Question to answer: are there two omissions in the problem statement which need to appear? Namely, $C$ must be a set with more than one element, and $A$ must be non-empty.
The implication that $C \ne \emptyset$ isn't particularly necessary. Why? Suppose $C = \emptyset$. But then you don't have functions $g,h : B \to C$ that your question supposes, if $B \ne \emptyset$. That is, there are no functions from nonempty sets to the empty set. And we can't have a function $f : A \to B$ if $B = \emptyset$ either, for the same reason, if $A$ is nonempty.
Thus, if $C$ is empty, so is $B$, and thus so is $A$ (and yes, there does exist a function $\emptyset \to \emptyset$).

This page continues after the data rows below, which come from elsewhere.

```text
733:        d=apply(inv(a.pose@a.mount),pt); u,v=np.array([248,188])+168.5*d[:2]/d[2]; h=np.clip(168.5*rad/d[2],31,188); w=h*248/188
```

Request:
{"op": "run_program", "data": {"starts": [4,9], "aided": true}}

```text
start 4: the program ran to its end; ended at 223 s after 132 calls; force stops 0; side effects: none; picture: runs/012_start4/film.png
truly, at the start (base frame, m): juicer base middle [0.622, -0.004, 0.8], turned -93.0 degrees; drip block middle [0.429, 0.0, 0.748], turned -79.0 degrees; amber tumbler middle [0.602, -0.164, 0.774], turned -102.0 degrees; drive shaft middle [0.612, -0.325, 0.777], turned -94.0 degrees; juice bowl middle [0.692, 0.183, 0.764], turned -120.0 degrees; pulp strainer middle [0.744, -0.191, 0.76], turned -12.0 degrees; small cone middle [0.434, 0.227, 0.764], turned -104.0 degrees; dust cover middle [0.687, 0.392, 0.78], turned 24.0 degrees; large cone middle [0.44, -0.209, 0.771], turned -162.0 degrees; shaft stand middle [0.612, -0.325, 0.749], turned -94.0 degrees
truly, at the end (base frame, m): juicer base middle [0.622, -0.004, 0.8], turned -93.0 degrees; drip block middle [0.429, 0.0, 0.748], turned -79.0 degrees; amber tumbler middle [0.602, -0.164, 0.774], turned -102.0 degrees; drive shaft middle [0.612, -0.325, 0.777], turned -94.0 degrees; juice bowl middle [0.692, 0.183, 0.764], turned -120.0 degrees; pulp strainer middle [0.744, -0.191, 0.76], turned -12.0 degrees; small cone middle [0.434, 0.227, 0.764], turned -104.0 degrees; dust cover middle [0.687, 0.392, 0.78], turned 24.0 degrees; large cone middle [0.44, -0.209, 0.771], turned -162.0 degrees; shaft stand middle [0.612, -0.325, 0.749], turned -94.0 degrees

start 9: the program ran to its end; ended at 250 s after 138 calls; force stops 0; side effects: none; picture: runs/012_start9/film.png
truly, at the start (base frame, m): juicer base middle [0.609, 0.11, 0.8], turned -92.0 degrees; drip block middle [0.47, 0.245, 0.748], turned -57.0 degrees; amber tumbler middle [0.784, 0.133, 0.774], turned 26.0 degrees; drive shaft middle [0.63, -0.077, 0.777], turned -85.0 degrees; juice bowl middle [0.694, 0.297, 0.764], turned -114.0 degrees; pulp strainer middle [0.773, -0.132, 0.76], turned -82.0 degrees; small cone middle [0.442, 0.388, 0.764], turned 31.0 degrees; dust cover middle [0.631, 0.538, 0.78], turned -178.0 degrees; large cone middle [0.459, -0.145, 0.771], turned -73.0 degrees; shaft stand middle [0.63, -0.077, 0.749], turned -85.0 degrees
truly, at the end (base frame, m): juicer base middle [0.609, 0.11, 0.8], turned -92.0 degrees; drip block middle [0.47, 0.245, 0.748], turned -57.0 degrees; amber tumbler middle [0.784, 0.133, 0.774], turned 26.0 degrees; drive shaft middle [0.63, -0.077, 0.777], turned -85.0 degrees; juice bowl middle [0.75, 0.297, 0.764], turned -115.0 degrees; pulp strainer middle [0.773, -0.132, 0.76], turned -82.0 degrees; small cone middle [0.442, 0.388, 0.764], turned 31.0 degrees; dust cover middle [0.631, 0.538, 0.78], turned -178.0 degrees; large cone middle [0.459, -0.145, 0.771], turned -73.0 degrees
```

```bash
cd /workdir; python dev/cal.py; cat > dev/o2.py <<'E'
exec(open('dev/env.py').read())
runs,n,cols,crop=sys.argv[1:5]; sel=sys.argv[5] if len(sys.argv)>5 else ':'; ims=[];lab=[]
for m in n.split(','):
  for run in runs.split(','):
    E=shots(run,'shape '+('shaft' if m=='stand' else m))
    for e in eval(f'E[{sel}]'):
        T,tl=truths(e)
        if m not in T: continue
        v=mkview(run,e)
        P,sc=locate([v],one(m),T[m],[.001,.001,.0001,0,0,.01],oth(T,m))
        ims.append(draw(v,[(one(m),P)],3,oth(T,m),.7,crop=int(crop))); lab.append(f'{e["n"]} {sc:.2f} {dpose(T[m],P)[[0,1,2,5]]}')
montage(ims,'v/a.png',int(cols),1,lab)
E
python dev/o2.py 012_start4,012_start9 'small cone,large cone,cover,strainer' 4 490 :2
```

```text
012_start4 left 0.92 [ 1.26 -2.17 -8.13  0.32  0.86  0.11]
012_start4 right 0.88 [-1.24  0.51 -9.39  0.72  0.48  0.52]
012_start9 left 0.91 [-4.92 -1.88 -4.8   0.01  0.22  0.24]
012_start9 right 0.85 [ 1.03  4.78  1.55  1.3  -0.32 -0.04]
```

Okay, fine. Does the proposition still hold? Yes. We note: any function $f : \emptyset \to \emptyset$ is unique. Moreover, it is trivially a bijection (the cardinality of its domain and codomain are equal). Thus the proposition absolutely holds, as $f \circ f = f \circ f$ holds trivially, and gives $f=f$ whenever $f$ is invertible (which it is here).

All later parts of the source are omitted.